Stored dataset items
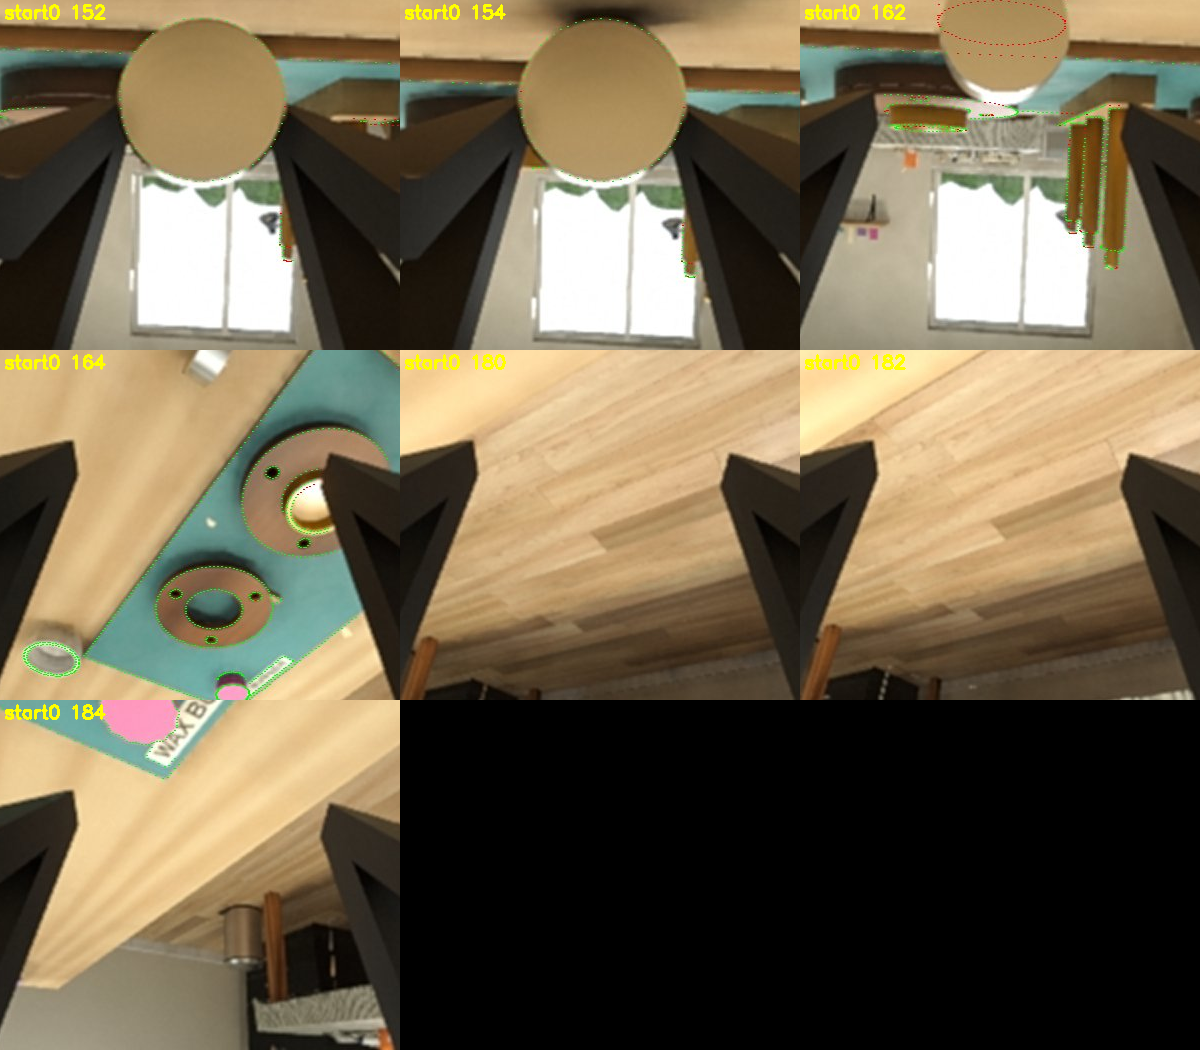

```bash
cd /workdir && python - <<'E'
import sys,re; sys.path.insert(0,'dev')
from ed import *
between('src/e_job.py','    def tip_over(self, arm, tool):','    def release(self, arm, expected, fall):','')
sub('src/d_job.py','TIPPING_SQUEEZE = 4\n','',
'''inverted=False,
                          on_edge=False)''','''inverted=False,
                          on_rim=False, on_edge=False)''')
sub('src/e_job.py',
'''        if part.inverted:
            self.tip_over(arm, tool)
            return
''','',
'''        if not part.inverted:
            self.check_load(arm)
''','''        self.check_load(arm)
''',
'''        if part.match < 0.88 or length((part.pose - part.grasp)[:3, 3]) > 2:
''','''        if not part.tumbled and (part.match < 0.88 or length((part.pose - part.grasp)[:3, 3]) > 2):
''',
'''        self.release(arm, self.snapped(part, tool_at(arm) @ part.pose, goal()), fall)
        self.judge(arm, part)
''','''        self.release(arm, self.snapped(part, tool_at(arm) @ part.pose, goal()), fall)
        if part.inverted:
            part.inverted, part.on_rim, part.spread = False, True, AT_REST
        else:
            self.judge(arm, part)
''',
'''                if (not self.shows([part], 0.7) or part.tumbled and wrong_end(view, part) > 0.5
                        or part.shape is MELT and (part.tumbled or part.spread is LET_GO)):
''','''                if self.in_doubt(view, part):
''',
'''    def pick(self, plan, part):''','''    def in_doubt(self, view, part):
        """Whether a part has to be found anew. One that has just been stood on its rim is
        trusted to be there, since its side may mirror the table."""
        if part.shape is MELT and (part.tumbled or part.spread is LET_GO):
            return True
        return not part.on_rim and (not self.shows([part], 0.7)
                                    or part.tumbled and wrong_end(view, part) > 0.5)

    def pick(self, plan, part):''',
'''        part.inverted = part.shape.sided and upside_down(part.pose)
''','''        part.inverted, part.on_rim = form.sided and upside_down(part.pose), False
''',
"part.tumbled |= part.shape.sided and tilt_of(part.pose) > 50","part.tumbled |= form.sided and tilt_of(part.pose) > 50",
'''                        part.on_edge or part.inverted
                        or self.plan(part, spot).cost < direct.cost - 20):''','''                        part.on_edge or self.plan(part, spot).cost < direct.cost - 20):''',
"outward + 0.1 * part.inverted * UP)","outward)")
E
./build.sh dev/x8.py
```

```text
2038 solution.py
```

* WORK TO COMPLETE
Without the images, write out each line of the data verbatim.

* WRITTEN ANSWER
```bash
cd /workdir && python - <<'E'
import sys,re; sys.path.insert(0,'dev')
from ed import *
between('src/e_job.py','    def tip_over(self, arm, tool):','    def release(self, arm, expected, fall):','')
sub('src/d_job.py','TIPPING_SQUEEZE = 4\n','',
'''inverted=False,
                          on_edge=False)''','''inverted=False,
                          on_rim=False, on_edge=False)''')
sub('src/e_job.py',
'''        if part.inverted:
            self.tip_over(arm, tool)
            return
''','',
'''        if not part.inverted:
            self.check_load(arm)
''','''        self.check_load(arm)
''',
'''        if part.match < 0.88 or length((part.pose - part.grasp)[:3, 3]) > 2:
''','''        if not part.tumbled and (part.match < 0.88 or length((part.pose - part.grasp)[:3, 3]) > 2):
''',
'''        self.release(arm, self.snapped(part, tool_at(arm) @ part.pose, goal()), fall)
        self.judge(arm, part)
''','''        self.release(arm, self.snapped(part, tool_at(arm) @ part.pose, goal()), fall)
        if part.inverted:
            part.inverted, part.on_rim, part.spread = False, True, AT_REST
        else:
            self.judge(arm, part)
''',
'''                if (not self.shows([part], 0.7) or part.tumbled and wrong_end(view, part) > 0.5
                        or part.shape is MELT and (part.tumbled or part.spread is LET_GO)):
''','''                if self.in_doubt(view, part):
''',
'''    def pick(self, plan, part):''','''    def in_doubt(self, view, part):
        """Whether a part has to be found anew. One that has just been stood on its rim is
        trusted to be there, since its side may mirror the table."""
        if part.shape is MELT and (part.tumbled or part.spread is LET_GO):
            return True
        return not part.on_rim and (not self.shows([part], 0.7)
                                    or part.tumbled and wrong_end(view, part) > 0.5)

    def pick(self, plan, part):''',
'''        part.inverted = part.shape.sided and upside_down(part.pose)
''','''        part.inverted, part.on_rim = form.sided and upside_down(part.pose), False
''',
"part.tumbled |= part.shape.sided and tilt_of(part.pose) > 50","part.tumbled |= form.sided and tilt_of(part.pose) > 50",
'''                        part.on_edge or part.inverted
                        or self.plan(part, spot).cost < direct.cost - 20):''','''                        part.on_edge or self.plan(part, spot).cost < direct.cost - 20):''',
"outward + 0.1 * part.inverted * UP)","outward)")
E
./build.sh dev/x8.py
```

```text
2038 solution.py
```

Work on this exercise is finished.